Big deal that Smith has them on a trajectory toward the playoffs again: After all, he doesn’t have what it takes to lead them to their first playoff win in more than two decades … even if he’s thrown nine touchdown passes with no interceptions in three career postseason games.

We’ve all been there some with that kind of thinking, especially early this season when, looking back, his game obviously was skewed because of a still-forming offensive line.

.....

Dilfer was Smith’s teammate for two years in San Francisco, and one of the first things he says about him now is: “Do you understand how smart he is?
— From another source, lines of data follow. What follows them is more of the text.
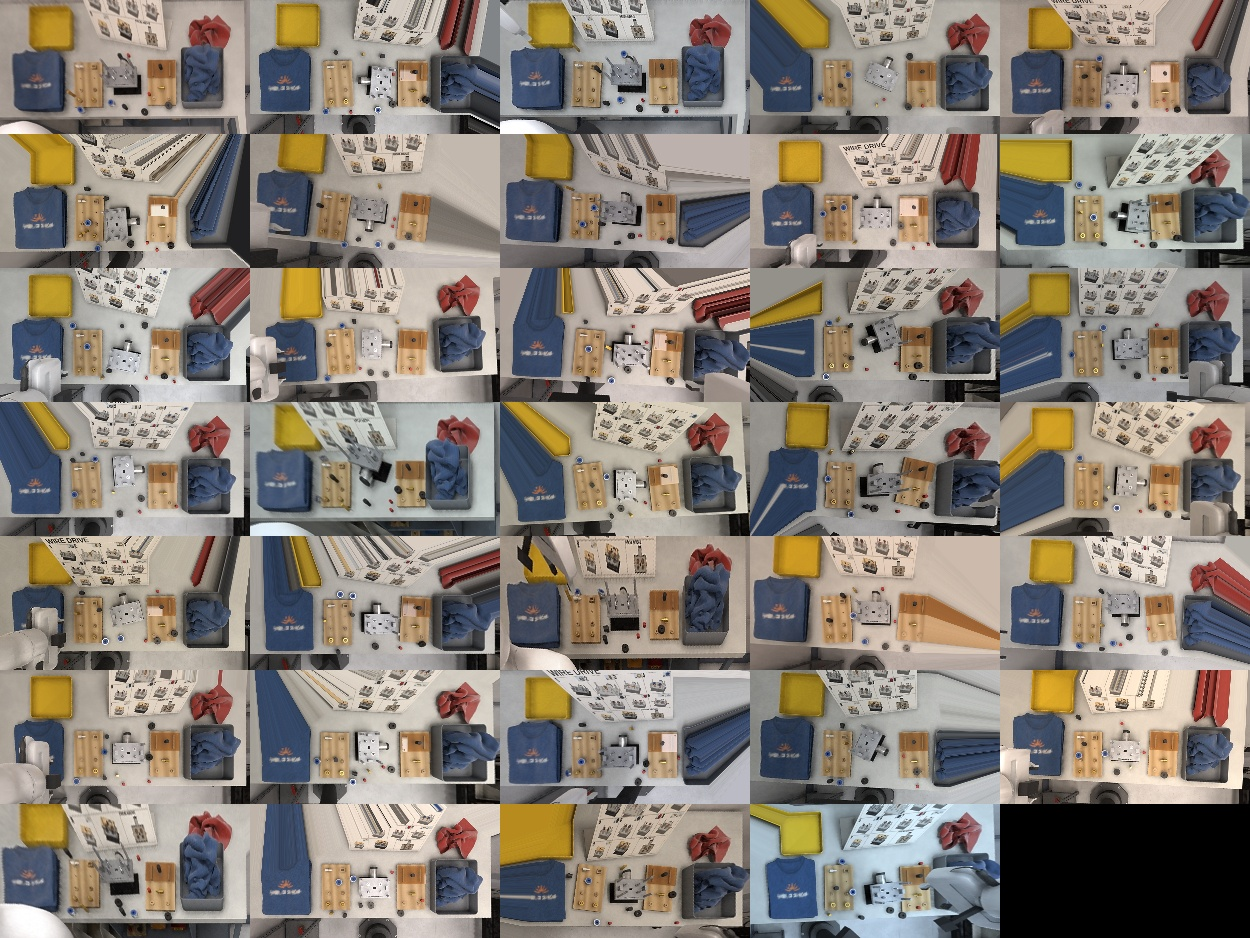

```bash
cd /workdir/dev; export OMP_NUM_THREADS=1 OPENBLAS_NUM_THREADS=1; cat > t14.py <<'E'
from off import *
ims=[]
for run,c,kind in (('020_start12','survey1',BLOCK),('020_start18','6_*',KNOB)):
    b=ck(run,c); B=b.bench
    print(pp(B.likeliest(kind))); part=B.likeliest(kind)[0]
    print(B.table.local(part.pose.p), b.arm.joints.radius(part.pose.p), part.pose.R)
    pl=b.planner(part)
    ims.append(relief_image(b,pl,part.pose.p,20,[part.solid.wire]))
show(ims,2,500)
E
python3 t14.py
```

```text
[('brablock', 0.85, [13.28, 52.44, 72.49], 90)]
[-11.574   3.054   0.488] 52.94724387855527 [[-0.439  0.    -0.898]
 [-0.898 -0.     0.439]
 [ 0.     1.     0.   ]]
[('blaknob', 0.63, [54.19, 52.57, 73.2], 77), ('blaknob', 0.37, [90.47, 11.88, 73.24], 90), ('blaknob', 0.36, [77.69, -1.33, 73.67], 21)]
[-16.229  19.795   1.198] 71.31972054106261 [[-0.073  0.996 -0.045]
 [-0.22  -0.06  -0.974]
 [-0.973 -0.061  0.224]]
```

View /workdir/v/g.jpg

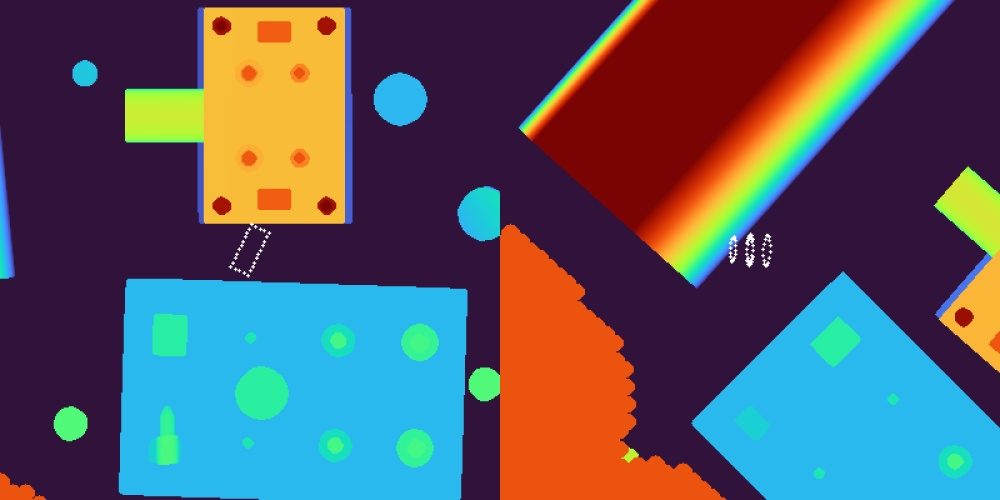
Has it ever been written that he was, like, a Mensa candidate?”

Dilfer couldn’t verify that precisely, and the Chiefs only were able to clarify that Smith had received an offer for membership in the exclusive so-called high IQ society.

.....

But Dilfer believes Smith’s intelligence has an even broader application, suggesting Smith is playing a sort of three-dimensional chess while the rest of us are thinking about checkers.

“He’s thought through dimensions of the game that most quarterbacks don’t,” he said. “He’s not out there to ‘make plays.’ He’s out there to win. In my opinion, he’s almost calculated a formula in his head.

“Like, ‘X plus Y plus Z equals win,’ and X, Y and Z are all these high-level, thoughtful, conservative, analytical ways of approaching a game.”

More specifically, Dilfer pointed to the practicality and logic in Smith’s game.

“He throws away from defenders, more than he throws to wide receivers, as much as anybody I’ve ever been around,” he said.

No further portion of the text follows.